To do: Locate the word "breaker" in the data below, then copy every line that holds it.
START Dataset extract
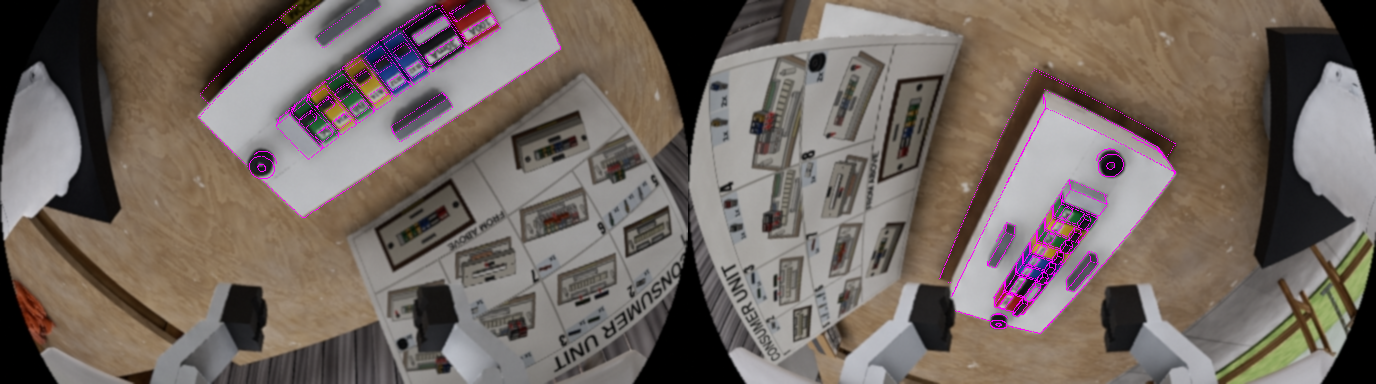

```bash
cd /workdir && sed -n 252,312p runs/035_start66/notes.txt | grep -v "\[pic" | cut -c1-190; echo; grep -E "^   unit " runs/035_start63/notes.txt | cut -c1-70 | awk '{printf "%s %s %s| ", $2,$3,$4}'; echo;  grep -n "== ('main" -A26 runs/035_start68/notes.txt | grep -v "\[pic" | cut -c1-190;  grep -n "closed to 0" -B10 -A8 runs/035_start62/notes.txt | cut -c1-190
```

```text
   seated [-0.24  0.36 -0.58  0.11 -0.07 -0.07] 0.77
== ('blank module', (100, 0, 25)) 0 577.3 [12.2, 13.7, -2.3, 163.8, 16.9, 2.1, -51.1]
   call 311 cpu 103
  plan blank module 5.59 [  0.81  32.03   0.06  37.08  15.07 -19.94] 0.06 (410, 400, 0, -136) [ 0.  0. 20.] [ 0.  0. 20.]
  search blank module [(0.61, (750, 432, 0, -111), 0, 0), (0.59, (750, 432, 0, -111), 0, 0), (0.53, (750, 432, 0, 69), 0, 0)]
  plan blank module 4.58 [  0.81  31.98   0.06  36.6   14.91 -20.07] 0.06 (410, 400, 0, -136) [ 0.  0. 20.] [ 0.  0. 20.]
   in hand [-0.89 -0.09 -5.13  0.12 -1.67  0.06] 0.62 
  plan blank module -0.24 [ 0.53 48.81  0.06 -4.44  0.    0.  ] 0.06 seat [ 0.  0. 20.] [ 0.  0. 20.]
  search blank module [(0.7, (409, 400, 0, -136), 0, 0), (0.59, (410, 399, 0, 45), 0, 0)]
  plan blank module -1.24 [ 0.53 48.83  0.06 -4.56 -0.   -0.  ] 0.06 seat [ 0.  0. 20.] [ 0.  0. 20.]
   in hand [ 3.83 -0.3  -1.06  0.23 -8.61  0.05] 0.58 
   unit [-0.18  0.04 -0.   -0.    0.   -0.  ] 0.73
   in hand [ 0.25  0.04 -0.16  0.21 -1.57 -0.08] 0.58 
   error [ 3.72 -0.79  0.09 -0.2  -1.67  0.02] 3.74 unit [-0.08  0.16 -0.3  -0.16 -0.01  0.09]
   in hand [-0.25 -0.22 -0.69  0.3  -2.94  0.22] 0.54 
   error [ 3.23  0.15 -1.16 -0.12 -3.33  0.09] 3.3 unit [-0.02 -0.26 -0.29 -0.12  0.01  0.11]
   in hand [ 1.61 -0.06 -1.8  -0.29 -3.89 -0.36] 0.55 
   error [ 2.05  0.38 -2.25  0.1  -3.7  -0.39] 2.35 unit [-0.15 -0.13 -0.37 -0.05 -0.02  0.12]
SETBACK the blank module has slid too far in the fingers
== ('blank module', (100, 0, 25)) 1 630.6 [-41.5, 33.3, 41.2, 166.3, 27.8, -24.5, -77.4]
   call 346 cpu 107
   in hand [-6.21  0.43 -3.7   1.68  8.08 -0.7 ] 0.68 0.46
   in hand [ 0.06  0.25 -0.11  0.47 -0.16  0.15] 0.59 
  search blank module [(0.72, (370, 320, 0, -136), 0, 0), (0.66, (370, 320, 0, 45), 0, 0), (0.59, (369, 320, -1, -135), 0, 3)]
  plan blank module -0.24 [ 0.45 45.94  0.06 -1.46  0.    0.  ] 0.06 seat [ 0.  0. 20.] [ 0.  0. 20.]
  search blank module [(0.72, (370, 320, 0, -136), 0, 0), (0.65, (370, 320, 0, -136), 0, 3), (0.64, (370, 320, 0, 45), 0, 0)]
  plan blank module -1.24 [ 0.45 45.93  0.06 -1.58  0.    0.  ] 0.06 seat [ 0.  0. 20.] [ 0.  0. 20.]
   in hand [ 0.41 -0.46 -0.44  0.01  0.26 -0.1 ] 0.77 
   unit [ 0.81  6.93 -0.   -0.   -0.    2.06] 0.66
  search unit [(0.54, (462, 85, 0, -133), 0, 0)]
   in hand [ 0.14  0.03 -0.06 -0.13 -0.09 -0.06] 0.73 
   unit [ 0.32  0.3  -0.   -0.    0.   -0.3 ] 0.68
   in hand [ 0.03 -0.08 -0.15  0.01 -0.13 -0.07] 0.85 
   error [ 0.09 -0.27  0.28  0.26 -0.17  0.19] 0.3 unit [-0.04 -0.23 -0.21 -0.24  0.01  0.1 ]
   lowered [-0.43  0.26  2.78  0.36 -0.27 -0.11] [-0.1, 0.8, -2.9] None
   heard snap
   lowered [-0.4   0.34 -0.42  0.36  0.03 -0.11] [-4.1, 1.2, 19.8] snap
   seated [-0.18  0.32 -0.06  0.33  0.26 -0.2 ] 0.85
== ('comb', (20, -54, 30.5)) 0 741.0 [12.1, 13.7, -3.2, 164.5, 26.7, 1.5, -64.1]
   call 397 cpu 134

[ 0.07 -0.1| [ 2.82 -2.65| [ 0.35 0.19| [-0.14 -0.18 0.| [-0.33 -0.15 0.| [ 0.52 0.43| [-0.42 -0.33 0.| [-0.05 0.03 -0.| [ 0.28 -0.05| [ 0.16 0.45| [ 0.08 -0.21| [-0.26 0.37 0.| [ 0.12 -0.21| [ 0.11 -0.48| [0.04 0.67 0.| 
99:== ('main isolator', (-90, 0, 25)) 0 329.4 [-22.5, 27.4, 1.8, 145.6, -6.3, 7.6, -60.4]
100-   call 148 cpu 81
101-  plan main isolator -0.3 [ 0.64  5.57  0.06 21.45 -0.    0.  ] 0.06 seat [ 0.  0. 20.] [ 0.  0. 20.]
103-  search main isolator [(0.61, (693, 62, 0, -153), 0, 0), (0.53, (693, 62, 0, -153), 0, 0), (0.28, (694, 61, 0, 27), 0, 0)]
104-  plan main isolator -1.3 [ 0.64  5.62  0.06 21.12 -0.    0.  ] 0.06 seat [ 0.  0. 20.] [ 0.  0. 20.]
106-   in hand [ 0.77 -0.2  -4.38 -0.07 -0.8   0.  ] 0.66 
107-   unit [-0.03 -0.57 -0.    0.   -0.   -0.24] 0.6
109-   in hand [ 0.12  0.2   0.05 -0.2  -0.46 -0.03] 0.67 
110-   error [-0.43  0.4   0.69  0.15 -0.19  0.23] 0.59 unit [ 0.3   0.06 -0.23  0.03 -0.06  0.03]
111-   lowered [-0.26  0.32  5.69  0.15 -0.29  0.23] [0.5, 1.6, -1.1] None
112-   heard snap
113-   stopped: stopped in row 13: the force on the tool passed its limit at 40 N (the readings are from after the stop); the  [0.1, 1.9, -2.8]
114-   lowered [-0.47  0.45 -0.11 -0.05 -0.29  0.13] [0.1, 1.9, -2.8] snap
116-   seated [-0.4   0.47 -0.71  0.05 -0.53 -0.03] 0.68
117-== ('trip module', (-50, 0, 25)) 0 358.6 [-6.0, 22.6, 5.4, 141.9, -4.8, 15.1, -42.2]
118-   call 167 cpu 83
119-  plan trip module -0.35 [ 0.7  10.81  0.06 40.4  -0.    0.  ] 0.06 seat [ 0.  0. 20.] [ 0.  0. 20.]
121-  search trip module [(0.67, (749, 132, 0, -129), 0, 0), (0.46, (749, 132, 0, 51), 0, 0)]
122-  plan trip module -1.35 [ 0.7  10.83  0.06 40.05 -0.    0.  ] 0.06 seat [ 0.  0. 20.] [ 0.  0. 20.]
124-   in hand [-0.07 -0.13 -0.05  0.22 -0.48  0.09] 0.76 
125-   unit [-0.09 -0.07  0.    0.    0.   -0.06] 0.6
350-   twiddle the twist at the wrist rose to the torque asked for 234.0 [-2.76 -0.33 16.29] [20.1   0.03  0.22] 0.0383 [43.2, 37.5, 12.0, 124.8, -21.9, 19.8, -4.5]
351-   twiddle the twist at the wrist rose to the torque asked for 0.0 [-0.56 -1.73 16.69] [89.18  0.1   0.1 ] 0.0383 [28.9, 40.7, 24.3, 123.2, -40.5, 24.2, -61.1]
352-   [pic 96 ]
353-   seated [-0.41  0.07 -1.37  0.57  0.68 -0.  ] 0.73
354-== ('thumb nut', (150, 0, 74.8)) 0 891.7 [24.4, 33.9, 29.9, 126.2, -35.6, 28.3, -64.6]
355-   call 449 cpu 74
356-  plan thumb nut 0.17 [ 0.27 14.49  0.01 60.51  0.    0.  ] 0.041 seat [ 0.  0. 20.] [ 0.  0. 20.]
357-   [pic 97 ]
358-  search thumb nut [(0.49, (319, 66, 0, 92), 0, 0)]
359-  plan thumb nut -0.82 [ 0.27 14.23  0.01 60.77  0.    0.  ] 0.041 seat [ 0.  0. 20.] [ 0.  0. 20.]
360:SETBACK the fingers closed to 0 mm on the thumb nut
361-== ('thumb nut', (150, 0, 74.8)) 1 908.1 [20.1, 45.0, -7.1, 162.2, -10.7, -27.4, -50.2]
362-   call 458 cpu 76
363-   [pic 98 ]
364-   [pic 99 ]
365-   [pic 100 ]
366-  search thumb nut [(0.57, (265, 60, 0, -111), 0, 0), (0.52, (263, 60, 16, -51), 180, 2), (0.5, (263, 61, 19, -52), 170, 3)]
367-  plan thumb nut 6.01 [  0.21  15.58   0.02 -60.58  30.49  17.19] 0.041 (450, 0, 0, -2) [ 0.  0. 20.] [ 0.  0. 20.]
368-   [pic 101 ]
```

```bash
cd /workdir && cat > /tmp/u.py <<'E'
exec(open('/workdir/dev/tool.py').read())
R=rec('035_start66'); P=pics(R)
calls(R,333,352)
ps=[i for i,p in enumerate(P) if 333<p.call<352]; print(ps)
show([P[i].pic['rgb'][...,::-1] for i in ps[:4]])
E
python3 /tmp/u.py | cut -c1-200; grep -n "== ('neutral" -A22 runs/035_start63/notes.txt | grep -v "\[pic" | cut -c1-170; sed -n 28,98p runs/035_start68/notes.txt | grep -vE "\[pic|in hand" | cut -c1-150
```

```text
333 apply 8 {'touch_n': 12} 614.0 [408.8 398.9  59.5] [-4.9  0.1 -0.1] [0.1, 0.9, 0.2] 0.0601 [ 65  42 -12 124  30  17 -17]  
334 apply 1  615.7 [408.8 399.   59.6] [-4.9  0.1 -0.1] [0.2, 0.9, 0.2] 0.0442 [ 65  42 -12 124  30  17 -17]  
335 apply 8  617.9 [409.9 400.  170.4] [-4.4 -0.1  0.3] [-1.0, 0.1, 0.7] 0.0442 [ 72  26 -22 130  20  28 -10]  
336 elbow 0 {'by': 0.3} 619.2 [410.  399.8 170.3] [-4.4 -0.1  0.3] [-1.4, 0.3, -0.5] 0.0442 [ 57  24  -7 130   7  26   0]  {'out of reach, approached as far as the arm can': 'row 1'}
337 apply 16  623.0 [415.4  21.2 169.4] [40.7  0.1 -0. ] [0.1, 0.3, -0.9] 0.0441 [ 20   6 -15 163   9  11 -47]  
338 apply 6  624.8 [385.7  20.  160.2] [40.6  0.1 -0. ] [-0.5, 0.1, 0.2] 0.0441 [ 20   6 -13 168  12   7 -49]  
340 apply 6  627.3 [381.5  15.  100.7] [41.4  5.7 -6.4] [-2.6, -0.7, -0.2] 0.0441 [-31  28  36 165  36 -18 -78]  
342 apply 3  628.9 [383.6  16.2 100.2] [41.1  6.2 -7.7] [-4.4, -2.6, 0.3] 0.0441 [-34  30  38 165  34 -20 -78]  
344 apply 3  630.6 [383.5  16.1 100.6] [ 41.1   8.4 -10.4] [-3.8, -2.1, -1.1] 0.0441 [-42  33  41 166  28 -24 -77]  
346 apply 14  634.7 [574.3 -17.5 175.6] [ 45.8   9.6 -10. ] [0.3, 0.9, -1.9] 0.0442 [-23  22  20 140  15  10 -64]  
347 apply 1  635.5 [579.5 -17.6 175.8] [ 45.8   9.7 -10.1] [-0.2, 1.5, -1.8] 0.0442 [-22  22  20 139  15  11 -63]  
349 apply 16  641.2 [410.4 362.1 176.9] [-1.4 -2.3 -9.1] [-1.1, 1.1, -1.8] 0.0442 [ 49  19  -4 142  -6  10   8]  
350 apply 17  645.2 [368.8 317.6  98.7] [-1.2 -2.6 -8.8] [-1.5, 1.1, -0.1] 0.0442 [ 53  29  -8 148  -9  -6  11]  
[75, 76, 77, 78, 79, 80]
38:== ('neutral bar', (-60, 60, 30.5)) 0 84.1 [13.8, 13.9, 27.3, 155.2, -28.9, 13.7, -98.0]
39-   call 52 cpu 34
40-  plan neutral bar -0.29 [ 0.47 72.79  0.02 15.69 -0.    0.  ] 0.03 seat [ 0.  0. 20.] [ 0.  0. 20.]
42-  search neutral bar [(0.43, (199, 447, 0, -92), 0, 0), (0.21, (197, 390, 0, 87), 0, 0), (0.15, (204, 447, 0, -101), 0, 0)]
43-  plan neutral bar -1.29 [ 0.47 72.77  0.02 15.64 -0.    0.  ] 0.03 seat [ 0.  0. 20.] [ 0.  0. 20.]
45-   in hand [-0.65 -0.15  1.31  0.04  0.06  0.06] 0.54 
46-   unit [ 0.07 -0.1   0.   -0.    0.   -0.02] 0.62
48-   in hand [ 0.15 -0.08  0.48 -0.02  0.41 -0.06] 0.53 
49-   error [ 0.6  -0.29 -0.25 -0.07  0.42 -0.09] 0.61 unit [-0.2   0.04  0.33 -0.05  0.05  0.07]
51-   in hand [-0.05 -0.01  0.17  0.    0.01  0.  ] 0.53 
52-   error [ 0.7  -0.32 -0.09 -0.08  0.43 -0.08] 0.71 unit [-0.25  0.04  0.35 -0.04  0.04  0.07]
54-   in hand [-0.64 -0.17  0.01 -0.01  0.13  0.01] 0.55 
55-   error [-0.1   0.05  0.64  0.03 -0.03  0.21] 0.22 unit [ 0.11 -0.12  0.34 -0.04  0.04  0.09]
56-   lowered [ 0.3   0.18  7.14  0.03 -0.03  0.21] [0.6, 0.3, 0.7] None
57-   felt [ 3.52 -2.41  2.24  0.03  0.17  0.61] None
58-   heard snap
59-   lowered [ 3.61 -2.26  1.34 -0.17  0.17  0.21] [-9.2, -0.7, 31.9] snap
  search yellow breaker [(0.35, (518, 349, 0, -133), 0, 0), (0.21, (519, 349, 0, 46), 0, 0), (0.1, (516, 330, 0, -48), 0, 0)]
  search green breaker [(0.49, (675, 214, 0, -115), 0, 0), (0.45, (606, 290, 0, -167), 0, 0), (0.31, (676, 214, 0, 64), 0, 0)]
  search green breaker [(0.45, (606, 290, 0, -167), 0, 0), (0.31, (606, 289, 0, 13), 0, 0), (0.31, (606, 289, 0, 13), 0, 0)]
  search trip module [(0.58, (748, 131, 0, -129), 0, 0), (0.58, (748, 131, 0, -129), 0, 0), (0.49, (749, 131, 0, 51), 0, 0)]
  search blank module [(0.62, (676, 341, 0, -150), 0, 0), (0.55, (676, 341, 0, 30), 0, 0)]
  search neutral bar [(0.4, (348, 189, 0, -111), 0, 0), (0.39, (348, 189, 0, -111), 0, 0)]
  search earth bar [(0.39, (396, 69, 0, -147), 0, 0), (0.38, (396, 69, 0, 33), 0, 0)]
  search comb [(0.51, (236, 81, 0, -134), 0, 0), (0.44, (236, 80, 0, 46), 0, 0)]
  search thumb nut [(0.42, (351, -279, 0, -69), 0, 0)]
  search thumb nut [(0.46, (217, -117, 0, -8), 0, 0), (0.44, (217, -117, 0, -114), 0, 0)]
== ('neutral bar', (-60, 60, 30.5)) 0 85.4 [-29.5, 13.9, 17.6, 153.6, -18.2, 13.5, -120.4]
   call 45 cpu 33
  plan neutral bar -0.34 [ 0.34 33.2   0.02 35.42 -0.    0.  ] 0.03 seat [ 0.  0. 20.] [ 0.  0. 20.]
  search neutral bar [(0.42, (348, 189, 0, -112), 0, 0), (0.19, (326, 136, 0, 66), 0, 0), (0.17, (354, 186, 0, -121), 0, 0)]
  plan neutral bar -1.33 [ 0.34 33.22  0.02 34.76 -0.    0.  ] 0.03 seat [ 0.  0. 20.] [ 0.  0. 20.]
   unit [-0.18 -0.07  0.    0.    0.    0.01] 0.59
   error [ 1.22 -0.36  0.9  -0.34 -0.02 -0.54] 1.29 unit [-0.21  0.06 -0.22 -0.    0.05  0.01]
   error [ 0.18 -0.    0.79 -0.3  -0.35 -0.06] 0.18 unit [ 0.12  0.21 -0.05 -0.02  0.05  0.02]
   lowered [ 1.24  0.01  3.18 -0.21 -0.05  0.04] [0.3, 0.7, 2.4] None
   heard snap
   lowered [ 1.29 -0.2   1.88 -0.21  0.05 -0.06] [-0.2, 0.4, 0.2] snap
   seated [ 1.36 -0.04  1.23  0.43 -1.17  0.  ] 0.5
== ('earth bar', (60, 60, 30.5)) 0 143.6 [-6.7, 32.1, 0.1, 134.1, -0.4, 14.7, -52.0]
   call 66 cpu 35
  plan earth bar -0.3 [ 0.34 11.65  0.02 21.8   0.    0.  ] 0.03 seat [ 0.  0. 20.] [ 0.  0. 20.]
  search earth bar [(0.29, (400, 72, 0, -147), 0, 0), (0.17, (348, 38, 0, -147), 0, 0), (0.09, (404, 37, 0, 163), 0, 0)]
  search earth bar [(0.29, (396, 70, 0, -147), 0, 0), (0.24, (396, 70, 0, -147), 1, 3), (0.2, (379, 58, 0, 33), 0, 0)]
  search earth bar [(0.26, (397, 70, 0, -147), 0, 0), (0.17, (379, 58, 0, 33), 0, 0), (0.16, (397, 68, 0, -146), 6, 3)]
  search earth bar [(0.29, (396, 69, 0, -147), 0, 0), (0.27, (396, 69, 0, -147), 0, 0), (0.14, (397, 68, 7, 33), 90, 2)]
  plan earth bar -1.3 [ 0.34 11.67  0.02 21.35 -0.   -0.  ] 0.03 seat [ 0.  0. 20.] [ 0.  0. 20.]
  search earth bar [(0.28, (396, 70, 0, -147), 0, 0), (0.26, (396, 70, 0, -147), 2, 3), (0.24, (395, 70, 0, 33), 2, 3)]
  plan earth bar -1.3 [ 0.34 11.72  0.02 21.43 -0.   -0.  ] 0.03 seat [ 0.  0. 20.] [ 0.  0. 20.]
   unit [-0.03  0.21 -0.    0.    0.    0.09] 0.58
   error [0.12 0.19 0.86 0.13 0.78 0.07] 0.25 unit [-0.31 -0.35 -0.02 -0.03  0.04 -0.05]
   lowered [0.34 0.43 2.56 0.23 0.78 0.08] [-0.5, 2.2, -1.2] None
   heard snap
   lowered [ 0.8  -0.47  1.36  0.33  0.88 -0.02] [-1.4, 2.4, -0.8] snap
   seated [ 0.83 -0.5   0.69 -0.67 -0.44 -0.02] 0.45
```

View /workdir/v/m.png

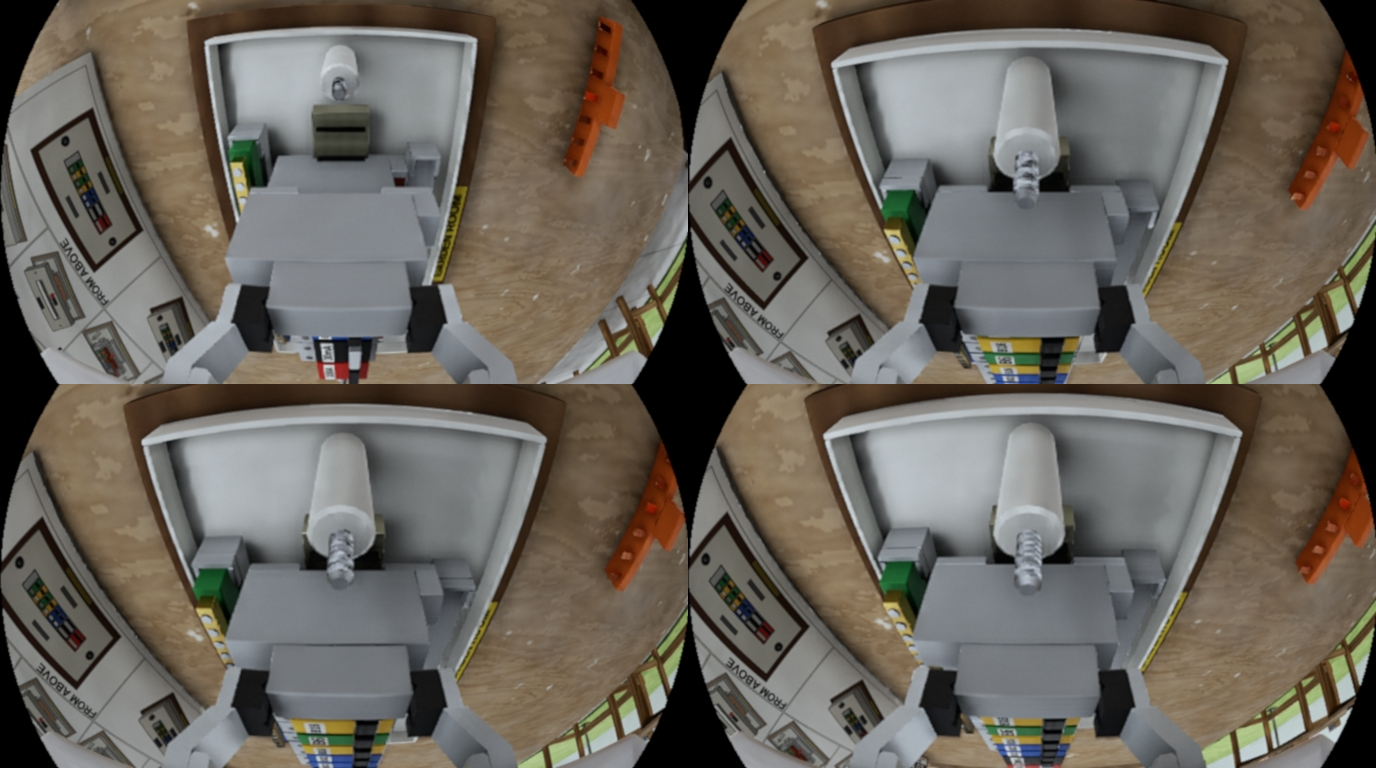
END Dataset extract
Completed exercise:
  search yellow breaker [(0.35, (518, 349, 0, -133), 0, 0), (0.21, (519, 349, 0, 46), 0, 0), (0.1, (516, 330, 0, -48), 0, 0)]
  search green breaker [(0.49, (675, 214, 0, -115), 0, 0), (0.45, (606, 290, 0, -167), 0, 0), (0.31, (676, 214, 0, 64), 0, 0)]
  search green breaker [(0.45, (606, 290, 0, -167), 0, 0), (0.31, (606, 289, 0, 13), 0, 0), (0.31, (606, 289, 0, 13), 0, 0)]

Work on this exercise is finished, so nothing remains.